Cada día de los meses que discurrían del año 1808, los rayos de sol morían al pie del portal, elevado con troncos de árboles cortados y alambres de púa; el viejo bohío cercado así, se envolvían en un manto de sombra y soledad; allí, sentados en sendas mecedoras de pino, forrados sus fondos con pencas secas de palma, José y María Juana cuentan en retrospectiva las azarosas vicisitudes en los bosques que tuvieron que sortear para salvar la vida.

Las charlas con vecinos fueron un ritual que disipaba el sopor del sol y el agobio de la faena agrícola que se extendía 18 horas en los campos de caña de El Seibo.

José, un mulato cuyos ojos verdes amenazan con salirse de su marco cuando describe las barbaries cometidas por las huestes de Dessalines, teje sus historias de cómo los degüelles de colonos blancos y de centenares de mulatos, eran agitados, además, por la tea incendiaria lanzada a propiedades y alrededor del cuello de cuerpos humanos vivos.

Las narraciones se repetirían años después frente a su hijo Antonio. Aquellos relatos concluían haciendo referencia al “compromiso” que se hiciera a sí mismo el primero de los esclavos a su clase: -Hermanos y amigos. Soy Toussaint Louverture; quizás el conocimiento de mi nombre haya llegado hasta vosotros. He iniciado la venganza de mi raza. Quiero que la libertad y la igualdad reinen en Santo Domingo. Trabajo para que existan. Uníos, hermanos, y luchad conmigo por la misma causa. Arrancad de raíz conmigo el árbol de la esclavitud.

Con esas palabras, el antiguo esclavo, Toussaint Louverture, agitó la rebelión de su raza en Saint Domingue, el 29 de agosto de 1793, juramento que José Duverger haría que su hijo Antonio no olvidara, quien desde el vientre compartió con su madre las terribles pesadillas a causa de la mesnada de Dessalines, unos de los herederos de las ideas de libertad, inspirada en la Revolución Francesa de 1789.?

José Duverger nunca borró de su memoria los atropellos y el despojo de sus bienes de los que fue objeto por parte de las hordas de esclavos, apenas cuando Antonio era un leve soplo de vida en el vientre de la madre; recorrieron los interminables campos de caña de El Seibo, luego de San Cristóbal, comuna sureña donde la pareja residió cuando Antonio apenas andaba.
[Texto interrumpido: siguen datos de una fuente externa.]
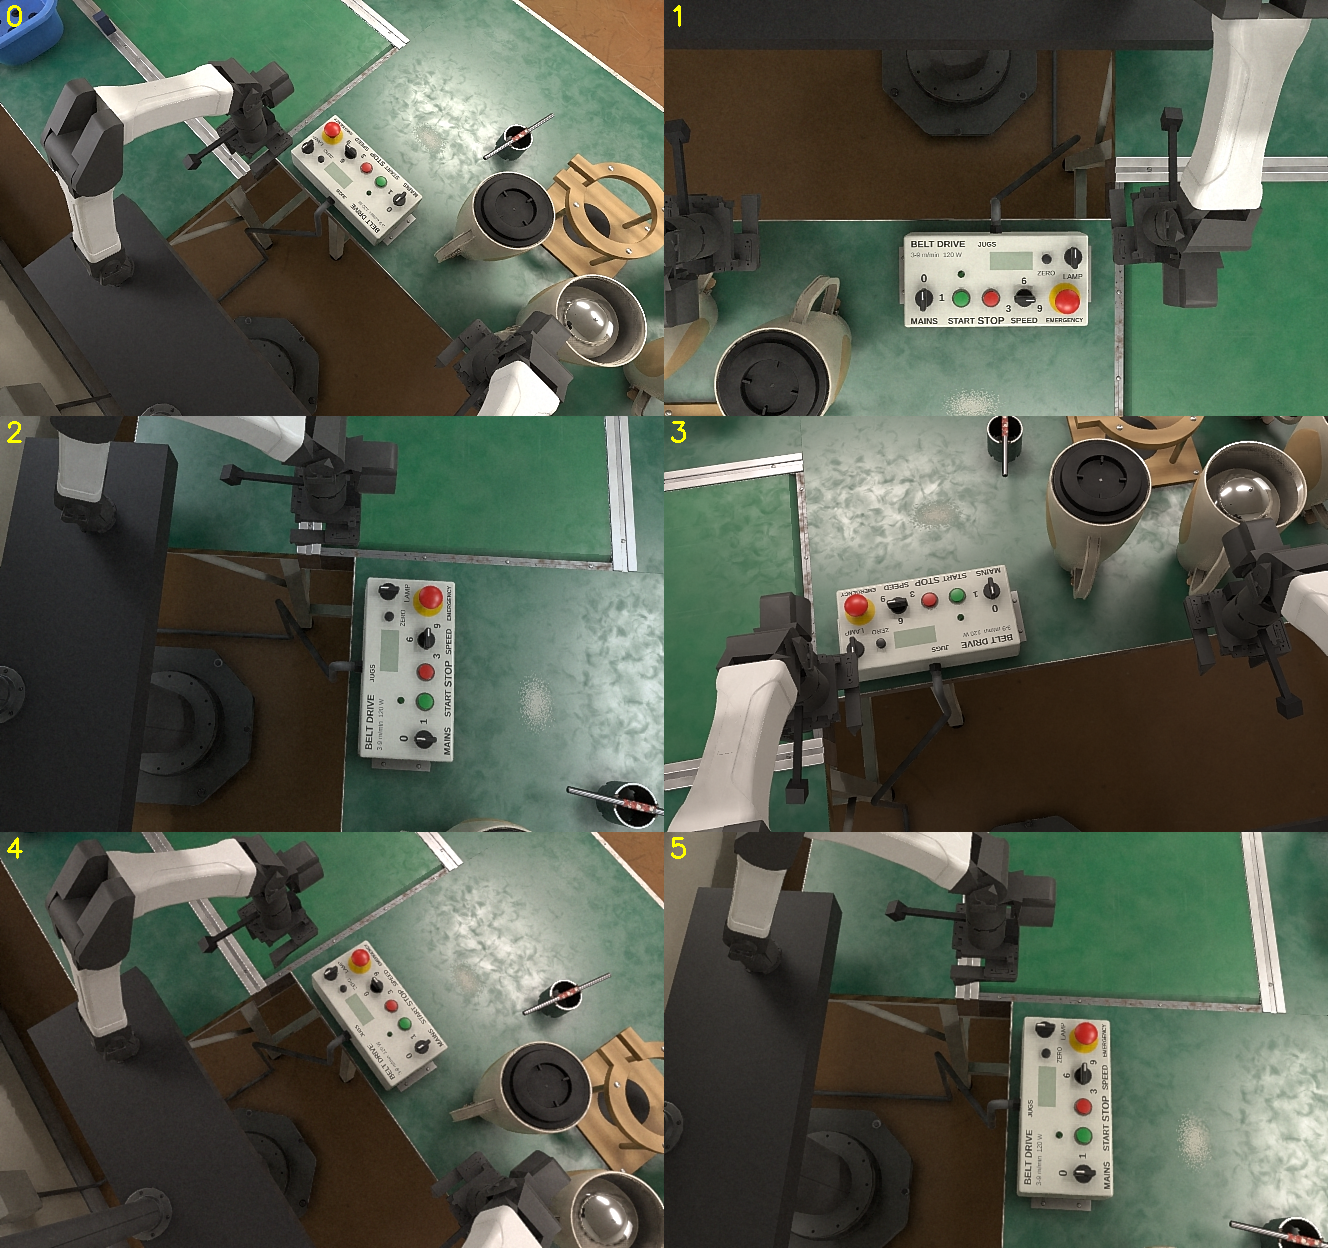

El ego del jefe de los antiguos esclavos había alzado vuelo tan alto que en su ascenso se hizo proclamar Emperador. A tal altura escalaron también persecución y muerte contra blancos y oligarcas mulatos, hazañas que replicarían en el momento en que cruzó la frontera con 25 mil hombres para exprimir con puño de hierro la isla completa; previo a ello, el Cid Negro había declarado la independencia y abolición de la esclavitud en Saint Domingue el 1 de enero de 1804.

Los riesgos vividos por José, que tuvo que salir sin recursos y con su mujer embarazada, colocaron al hijo, Antonio Duvergé, en el camino eterno del sacrificio, el compromiso, la gloria y el martirio.